Studio album by Peter Murphy
- Released: 19 December 1989
- Recorded: 1989
- Studio: The Wool Hall (Bath); Rockfield (Rockfield, Wales); Master Rock (London); Abbey Road (London);
- Genre: Alternative rock, gothic rock
- Length: 53:34
- Label: Beggars Banquet
- Producer: Simon Rogers

Peter Murphy chronology
| Love Hysteria (1988) | Deep (1989) | Holy Smoke (1992) |

Singles from Peter Murphy
- "The Line Between the Devil's Teeth (And That Which Cannot Be Repeat)" Released: November 1989; "Cuts You Up" Released: March 1990; "A Strange Kind of Love" Released: July 1990; "Deep Ocean Vast Sea" Released: September 1990 (Spain only);

= Deep (Peter Murphy album) =

Deep is the third solo studio album by English musician Peter Murphy.
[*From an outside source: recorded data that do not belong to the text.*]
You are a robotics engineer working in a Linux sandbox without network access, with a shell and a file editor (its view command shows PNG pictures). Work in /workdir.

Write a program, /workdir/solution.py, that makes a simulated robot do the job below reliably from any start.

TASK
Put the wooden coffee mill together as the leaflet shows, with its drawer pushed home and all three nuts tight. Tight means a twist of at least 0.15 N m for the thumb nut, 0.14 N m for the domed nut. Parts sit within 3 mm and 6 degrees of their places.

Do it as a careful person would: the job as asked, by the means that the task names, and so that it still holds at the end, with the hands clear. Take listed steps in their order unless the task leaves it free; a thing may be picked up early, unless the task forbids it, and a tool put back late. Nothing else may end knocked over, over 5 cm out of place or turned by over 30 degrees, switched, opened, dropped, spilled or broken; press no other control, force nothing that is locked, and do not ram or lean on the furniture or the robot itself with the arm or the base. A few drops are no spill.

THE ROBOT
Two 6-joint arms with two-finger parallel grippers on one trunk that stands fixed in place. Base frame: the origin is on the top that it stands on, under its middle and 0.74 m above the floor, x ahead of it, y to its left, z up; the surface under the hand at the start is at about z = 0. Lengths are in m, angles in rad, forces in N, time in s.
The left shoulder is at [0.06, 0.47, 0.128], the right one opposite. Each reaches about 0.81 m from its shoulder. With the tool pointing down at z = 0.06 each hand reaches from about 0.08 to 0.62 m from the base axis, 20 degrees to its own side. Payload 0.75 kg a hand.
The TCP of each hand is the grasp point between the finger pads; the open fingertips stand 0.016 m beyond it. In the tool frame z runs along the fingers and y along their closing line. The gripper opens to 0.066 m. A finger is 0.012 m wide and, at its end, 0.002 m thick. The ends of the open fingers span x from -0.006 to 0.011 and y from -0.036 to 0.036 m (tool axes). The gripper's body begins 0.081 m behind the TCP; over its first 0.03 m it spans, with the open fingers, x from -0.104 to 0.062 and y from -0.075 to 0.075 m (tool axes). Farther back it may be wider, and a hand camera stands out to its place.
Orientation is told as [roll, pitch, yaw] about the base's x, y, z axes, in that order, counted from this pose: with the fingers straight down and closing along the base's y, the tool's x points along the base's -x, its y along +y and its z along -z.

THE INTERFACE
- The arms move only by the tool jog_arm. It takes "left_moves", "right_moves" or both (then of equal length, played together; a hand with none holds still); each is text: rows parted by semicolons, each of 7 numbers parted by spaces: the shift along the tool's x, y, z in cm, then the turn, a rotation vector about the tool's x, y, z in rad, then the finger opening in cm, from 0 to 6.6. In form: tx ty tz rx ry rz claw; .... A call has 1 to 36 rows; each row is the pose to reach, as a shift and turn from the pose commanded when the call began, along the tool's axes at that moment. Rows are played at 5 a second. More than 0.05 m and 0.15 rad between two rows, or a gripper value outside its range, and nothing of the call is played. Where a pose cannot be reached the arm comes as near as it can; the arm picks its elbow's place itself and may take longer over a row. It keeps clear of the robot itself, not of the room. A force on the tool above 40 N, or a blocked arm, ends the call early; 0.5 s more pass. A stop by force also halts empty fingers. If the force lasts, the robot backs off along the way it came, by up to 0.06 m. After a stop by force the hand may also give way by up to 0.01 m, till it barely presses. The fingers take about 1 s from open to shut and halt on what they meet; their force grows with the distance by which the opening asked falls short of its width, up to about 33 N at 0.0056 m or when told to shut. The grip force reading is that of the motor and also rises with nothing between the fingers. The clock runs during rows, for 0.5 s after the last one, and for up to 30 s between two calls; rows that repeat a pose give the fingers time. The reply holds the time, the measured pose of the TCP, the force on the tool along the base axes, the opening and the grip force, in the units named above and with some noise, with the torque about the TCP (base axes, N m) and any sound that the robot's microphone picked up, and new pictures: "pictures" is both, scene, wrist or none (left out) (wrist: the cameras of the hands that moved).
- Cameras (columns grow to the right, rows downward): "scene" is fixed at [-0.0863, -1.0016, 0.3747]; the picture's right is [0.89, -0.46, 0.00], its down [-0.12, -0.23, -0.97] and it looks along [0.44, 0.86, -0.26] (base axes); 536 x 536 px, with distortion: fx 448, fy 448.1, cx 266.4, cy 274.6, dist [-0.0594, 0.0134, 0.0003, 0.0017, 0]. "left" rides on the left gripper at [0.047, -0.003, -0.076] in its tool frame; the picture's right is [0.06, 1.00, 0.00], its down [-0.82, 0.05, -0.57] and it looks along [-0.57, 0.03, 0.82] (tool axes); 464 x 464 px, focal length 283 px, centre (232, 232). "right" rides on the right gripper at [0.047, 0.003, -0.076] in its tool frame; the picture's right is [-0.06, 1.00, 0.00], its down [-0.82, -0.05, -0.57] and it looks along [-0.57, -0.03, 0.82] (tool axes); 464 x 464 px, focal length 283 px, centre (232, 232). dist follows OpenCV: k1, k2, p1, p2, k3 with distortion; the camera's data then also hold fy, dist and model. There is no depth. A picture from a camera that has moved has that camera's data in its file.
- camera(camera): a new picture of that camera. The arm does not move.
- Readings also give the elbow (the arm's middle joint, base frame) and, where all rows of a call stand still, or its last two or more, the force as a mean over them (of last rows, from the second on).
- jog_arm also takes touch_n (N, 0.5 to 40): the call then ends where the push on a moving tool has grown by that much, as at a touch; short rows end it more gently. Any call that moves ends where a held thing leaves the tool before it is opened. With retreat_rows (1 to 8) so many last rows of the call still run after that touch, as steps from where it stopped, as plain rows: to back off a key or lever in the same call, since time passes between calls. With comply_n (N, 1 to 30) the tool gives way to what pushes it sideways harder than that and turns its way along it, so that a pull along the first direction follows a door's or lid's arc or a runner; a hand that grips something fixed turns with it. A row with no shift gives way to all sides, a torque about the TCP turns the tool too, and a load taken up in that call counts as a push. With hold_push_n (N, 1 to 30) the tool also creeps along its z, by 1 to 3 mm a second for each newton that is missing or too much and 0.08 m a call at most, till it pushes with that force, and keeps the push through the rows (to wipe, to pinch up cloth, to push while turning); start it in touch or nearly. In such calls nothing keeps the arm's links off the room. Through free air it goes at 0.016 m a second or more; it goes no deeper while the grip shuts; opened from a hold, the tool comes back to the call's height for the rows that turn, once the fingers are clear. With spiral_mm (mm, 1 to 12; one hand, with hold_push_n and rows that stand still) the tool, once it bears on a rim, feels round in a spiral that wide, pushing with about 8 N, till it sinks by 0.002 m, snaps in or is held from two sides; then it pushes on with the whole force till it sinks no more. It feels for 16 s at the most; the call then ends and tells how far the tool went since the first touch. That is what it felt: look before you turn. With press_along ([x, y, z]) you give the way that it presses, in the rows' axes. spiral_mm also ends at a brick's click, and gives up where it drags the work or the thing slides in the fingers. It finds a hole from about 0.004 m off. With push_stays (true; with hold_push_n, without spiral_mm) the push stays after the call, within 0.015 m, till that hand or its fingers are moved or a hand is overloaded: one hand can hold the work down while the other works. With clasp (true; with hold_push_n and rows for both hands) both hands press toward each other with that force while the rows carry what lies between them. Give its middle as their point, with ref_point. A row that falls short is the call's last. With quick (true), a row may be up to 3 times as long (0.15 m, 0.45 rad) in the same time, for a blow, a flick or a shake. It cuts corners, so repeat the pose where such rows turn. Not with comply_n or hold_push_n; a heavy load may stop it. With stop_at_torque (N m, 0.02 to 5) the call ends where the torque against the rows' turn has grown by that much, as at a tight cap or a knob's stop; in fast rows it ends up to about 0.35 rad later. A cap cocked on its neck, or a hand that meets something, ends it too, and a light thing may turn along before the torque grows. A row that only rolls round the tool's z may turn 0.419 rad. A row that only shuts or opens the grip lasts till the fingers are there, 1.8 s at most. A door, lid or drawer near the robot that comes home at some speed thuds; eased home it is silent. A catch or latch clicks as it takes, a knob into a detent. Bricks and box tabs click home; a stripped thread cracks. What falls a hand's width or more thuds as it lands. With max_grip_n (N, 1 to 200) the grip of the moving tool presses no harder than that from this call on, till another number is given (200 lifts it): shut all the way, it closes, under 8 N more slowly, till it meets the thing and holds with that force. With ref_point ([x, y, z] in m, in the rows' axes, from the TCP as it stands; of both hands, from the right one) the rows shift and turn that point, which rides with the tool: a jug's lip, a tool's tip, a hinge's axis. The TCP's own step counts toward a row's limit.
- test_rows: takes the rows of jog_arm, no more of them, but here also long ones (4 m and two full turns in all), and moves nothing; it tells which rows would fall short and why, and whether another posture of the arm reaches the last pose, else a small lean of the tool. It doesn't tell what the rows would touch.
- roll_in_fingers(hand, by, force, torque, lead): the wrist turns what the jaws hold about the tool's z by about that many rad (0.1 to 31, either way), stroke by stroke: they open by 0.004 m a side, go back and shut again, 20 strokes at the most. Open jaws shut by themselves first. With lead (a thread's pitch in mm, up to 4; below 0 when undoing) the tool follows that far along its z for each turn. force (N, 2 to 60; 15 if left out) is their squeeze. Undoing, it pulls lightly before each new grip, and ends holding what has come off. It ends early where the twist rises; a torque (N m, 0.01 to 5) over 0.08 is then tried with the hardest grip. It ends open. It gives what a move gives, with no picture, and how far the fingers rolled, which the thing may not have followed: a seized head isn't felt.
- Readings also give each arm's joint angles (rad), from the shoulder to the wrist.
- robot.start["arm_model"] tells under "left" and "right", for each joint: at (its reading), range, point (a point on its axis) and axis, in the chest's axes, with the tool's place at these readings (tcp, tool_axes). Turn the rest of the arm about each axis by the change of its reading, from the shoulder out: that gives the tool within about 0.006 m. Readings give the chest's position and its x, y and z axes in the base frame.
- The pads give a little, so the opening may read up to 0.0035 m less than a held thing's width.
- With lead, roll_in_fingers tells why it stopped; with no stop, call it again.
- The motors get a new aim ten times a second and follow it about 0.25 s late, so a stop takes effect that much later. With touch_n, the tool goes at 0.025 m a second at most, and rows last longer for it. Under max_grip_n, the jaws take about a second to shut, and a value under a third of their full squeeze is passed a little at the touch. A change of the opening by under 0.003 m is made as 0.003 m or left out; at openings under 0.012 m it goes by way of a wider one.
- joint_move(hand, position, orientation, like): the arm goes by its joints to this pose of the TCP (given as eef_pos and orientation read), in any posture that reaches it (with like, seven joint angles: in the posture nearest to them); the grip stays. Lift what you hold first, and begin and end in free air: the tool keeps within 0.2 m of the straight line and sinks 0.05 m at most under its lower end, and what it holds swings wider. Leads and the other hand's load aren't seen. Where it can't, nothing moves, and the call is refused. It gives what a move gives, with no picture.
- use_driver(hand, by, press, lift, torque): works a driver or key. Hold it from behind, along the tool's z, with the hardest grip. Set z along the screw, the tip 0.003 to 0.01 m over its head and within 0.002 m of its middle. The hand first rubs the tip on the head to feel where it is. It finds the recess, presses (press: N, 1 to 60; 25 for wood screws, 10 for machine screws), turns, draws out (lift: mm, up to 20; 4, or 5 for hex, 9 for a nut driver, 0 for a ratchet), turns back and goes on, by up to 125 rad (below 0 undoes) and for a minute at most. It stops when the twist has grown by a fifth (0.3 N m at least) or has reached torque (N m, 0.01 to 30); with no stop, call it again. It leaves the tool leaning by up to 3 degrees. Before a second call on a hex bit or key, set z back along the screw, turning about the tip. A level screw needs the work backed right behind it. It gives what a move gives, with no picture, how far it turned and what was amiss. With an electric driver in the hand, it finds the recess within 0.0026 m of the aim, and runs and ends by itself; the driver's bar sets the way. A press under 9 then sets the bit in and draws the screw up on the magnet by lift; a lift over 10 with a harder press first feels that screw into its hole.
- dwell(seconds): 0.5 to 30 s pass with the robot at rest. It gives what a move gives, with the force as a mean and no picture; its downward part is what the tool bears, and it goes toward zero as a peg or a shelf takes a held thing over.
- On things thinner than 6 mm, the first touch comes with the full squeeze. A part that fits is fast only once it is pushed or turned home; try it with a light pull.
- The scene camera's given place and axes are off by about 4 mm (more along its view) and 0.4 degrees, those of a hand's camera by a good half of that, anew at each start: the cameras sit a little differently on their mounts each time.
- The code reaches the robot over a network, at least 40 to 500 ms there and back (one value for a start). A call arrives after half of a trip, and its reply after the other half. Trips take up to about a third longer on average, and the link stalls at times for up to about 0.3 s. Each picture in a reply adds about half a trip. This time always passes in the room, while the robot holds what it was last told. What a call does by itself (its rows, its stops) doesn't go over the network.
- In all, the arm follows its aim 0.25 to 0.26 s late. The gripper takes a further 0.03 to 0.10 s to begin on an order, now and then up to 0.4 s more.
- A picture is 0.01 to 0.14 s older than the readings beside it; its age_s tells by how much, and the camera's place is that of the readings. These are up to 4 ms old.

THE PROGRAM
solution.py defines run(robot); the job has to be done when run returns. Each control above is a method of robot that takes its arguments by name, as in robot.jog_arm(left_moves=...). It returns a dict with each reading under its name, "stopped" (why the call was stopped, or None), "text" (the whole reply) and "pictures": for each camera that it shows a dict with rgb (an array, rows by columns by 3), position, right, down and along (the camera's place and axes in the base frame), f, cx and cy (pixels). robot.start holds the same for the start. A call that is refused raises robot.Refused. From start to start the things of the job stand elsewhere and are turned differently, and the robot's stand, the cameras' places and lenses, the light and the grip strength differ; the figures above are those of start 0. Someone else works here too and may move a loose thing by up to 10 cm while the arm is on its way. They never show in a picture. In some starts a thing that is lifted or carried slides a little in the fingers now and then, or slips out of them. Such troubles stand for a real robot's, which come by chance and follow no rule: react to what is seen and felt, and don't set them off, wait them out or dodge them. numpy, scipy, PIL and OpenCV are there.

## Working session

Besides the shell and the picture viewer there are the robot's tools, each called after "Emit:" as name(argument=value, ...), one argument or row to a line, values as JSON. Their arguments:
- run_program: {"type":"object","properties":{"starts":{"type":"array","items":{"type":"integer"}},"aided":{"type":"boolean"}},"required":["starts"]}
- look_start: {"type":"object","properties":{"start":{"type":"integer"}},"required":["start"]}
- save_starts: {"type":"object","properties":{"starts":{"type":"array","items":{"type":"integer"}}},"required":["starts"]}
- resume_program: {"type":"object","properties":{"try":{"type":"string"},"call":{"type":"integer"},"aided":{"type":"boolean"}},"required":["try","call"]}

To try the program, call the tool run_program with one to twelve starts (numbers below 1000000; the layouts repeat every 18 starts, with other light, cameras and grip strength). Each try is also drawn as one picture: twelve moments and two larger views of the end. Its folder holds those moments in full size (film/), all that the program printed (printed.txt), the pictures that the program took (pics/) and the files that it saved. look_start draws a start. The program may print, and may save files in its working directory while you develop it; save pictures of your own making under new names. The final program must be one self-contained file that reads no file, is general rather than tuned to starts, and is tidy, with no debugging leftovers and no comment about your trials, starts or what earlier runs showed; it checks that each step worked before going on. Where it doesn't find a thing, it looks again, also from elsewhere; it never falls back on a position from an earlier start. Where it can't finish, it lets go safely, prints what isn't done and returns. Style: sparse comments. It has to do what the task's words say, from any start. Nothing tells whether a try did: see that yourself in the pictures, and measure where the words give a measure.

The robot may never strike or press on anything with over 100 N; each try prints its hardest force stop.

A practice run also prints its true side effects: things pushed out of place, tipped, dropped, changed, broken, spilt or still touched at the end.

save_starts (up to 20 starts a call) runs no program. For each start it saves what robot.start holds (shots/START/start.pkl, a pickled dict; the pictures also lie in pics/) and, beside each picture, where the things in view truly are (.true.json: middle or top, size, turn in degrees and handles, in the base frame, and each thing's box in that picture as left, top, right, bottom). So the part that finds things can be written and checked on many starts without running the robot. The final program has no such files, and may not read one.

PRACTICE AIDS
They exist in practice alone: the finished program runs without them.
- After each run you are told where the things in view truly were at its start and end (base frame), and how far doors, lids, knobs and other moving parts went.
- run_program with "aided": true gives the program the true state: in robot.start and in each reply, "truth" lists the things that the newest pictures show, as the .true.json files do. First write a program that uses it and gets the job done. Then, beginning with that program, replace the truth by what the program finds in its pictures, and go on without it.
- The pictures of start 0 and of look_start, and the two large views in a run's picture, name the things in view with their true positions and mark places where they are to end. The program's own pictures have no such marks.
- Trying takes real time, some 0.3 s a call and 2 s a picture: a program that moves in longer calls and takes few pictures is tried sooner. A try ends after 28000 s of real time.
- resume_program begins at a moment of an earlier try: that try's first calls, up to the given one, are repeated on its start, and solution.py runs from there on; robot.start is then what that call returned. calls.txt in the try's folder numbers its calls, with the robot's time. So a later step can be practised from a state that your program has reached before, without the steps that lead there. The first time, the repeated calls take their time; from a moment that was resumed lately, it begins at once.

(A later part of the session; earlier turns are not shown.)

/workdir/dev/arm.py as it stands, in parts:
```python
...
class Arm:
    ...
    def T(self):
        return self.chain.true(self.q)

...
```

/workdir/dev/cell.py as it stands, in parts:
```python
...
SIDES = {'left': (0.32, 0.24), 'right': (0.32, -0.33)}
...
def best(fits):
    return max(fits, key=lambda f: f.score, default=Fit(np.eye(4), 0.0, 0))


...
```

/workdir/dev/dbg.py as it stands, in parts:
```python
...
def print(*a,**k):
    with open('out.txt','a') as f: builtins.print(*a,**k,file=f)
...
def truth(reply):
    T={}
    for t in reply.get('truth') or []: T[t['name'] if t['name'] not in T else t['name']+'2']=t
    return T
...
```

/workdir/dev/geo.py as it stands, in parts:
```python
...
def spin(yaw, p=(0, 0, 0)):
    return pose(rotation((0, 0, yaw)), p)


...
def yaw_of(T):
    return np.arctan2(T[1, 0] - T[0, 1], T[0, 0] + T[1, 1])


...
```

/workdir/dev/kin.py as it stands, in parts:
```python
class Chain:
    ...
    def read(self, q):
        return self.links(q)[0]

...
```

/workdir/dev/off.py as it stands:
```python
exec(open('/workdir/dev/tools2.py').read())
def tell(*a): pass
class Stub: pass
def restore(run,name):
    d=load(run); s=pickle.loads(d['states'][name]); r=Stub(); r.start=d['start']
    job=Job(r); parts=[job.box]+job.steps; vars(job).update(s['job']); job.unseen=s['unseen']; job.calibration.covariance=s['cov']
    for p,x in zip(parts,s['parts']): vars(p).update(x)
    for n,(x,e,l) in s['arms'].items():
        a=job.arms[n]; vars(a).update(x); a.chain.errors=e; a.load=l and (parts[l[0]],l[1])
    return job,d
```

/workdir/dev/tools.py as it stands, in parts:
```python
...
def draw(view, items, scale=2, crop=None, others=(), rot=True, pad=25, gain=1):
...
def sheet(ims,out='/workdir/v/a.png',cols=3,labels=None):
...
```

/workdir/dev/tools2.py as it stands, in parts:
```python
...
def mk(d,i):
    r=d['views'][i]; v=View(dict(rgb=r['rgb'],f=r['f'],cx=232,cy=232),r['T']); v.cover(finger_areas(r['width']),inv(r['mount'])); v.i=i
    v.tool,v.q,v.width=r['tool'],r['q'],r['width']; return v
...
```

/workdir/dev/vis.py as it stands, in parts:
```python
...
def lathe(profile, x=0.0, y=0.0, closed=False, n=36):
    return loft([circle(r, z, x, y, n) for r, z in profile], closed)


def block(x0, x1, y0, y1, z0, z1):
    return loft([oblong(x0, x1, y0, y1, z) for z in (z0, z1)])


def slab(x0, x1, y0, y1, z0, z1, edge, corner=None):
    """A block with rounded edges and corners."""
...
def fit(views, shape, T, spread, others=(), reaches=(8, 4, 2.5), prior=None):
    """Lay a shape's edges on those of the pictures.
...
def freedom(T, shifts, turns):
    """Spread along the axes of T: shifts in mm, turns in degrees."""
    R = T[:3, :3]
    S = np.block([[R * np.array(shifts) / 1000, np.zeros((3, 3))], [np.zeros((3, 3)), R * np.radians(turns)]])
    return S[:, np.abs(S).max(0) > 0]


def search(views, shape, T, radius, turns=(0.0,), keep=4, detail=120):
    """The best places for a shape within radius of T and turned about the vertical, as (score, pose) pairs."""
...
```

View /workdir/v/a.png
Produced by Simon Rogers, the album was released on 19 December 1989 through Beggars Banquet Records in the UK and RCA (original issue)/Atlantic Records (reissue) in the US. The album features contributions from Murphy's backing band, The Hundred Men.

The album spawned three singles: "The Line Between the Devil's Teeth (And That Which Cannot Be Repeat)", "Cuts You Up" and "A Strange Kind of Love". The track "Cuts You Up" became a modern rock hit in 1990, spending seven weeks at the top of the U.S. charts and crossing over to Billboard Hot 100, where it peaked at number 55. The other singles also charted on the Modern Rock Tracks chart, peaking at numbers 18 and 21, respectively.

== Critical reception ==

Ned Raggett of AllMusic praised the album, stating that "Deep showed Murphy balancing mass appeal and his own distinct art with perfection," and also wrote that "Murphy simply sounds like he's having the time of his life, singing both for the sheer joy of it and for the dramatic power of his commanding voice."

Professional ratings
Review scores
| Source | Rating |
| AllMusic | Star Half star |

== Track listing ==

| No. | Title | Writer(s) | Length |
|---|---|---|---|
| 1. | "Deep Ocean Vast Sea" |  | 4:09 |
| 2. | "Shy" |  | 4:36 |
| 3. | "Crystal Wrists" |  | 4:09 |
| 4. | "Marlene Dietrich's Favourite Poem" |  | 5:21 |
| 5. | "Seven Veils" |  | 5:59 |
| 6. | "The Line Between the Devil's Teeth (And That Which Cannot Be Repeat)" | Murphy | 5:37 |
| 7. | "Cuts You Up" |  | 5:27 |
| 8. | "A Strange Kind of Love" (Version One) | Murphy | 3:48 |
| 9. | "Roll Call" |  | 6:35 |

CD and cassette bonus track
| No. | Title | Length |
|---|---|---|
| 10. | "Roll Call (Reprise)" | 8:17 |

Limited edition CD bonus track
| No. | Title | Writer(s) | Length |
|---|---|---|---|
| 11. | "A Strange Kind of Love" (Version Two) | Murphy | 5:20 |

== Personnel ==
- Peter Murphy – vocals, lyrics, mixing, design

The Hundred Men
- Terl Bryant – drums, percussion
- Eddie Branch – bass
- Paul Statham – guitar, keyboards
- Peter Bonas – guitar

Other musicians
- Gill Tingay – harp (4)
- Jim Williams – guitar (5)

Technical personnel
- Simon Rogers – production, acoustic guitar; mixing (2, 4–10)
- Ian Grimble – engineering
- Steve Rooke – mastering
- Nick Rogers – mixing (1, 3)
- Paul Cox – photography
- Alastair Johnson – recording
- Roland Herrington – recording

== Charts ==

===Weekly charts===

| Chart (1990) | Peak position |
|---|---|
| US Billboard 200 | 44 |

===Singles===

| Song | Peak positions |  |  |  |  |  |  |  |  |  |
| US 100 | US Mod | US Main |
| "The Line Between the Devil's Teeth" | — | 18 | — |
| "Cuts You Up" | 55 | 1 | 10 |
| "A Strange Kind of Love" | — | 21 | — |
"—" denotes a release that did not chart.